As some Oregon businesses begin to repay their Paycheck Protection Program loans, others are still waiting to find out whether theirs will be forgiven.
Carl Balog, the medical director at Portland Pain and Spine in Tigard, received two loans through the Paycheck Protection Program totaling more than $173,000. The money was a lifesaver, he said. The clinic’s revenue dropped by 50% during the first six months of the pandemic after Gov. Kate Brown ordered health care providers to cease all non-emergency procedures. The loan enabled Balog to continue to pay his staff and keep the clinic open to patients in need of immediate medical attention.
He said he applied for forgiveness for his first loan last summer, but his application is still being processed.
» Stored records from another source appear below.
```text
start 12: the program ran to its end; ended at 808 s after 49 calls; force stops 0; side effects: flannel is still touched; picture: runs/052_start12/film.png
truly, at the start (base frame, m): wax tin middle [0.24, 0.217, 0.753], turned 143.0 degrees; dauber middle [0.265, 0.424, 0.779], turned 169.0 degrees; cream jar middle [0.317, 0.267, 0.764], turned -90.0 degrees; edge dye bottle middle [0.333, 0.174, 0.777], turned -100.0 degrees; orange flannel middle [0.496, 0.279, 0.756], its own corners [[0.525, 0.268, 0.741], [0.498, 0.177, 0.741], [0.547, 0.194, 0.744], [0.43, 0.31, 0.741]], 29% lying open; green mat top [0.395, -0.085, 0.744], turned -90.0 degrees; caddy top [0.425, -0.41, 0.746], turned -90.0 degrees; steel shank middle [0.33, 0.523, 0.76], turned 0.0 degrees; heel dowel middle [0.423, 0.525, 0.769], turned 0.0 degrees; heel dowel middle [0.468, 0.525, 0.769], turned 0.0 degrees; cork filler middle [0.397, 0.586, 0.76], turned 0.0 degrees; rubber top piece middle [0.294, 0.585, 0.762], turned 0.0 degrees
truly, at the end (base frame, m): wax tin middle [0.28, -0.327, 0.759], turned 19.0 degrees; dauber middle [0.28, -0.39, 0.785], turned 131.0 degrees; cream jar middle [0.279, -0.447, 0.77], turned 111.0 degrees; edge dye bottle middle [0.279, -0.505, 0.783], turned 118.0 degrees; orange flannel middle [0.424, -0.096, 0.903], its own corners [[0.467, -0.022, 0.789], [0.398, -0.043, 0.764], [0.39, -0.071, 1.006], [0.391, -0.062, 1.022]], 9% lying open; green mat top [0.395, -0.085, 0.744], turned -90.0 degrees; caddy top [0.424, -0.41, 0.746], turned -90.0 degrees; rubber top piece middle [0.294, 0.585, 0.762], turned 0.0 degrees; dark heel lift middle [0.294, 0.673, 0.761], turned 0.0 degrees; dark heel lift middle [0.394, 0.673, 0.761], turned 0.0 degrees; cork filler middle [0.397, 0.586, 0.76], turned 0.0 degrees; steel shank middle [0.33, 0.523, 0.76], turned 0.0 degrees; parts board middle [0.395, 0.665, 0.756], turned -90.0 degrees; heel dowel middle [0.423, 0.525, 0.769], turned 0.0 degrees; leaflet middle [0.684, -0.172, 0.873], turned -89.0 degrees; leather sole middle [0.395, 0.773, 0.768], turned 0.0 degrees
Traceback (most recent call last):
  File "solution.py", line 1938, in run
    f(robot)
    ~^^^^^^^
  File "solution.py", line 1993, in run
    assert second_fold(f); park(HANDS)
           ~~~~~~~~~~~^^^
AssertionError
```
He said he has called and emailed Kabbage, the online lender that gave him the loan, multiple times looking for an update but hasn’t heard back.
An analysis of 2020 Paycheck Protection Program loans by the Miami Herald recently found that Kabbage had the worst rate of forgiveness of any major lender in the program.
Balog anticipates that his loan will ultimately be forgiven because he followed the requirements set by the Small Business Administration. In the meantime, though, he has been left in a state of uncertainty.
While business has picked up since the early days of the pandemic, Balog said the clinic is still recovering from two years of slashed revenue. Progress the practice made in the interim was set back by having to delay procedures when the delta and omicron variants of COVID-19 caused cases to spike.
Having to repay the federal loans would be another major setback for the business financially.
“I needed those loans as badly as I now need them to be forgiven,” Balog said.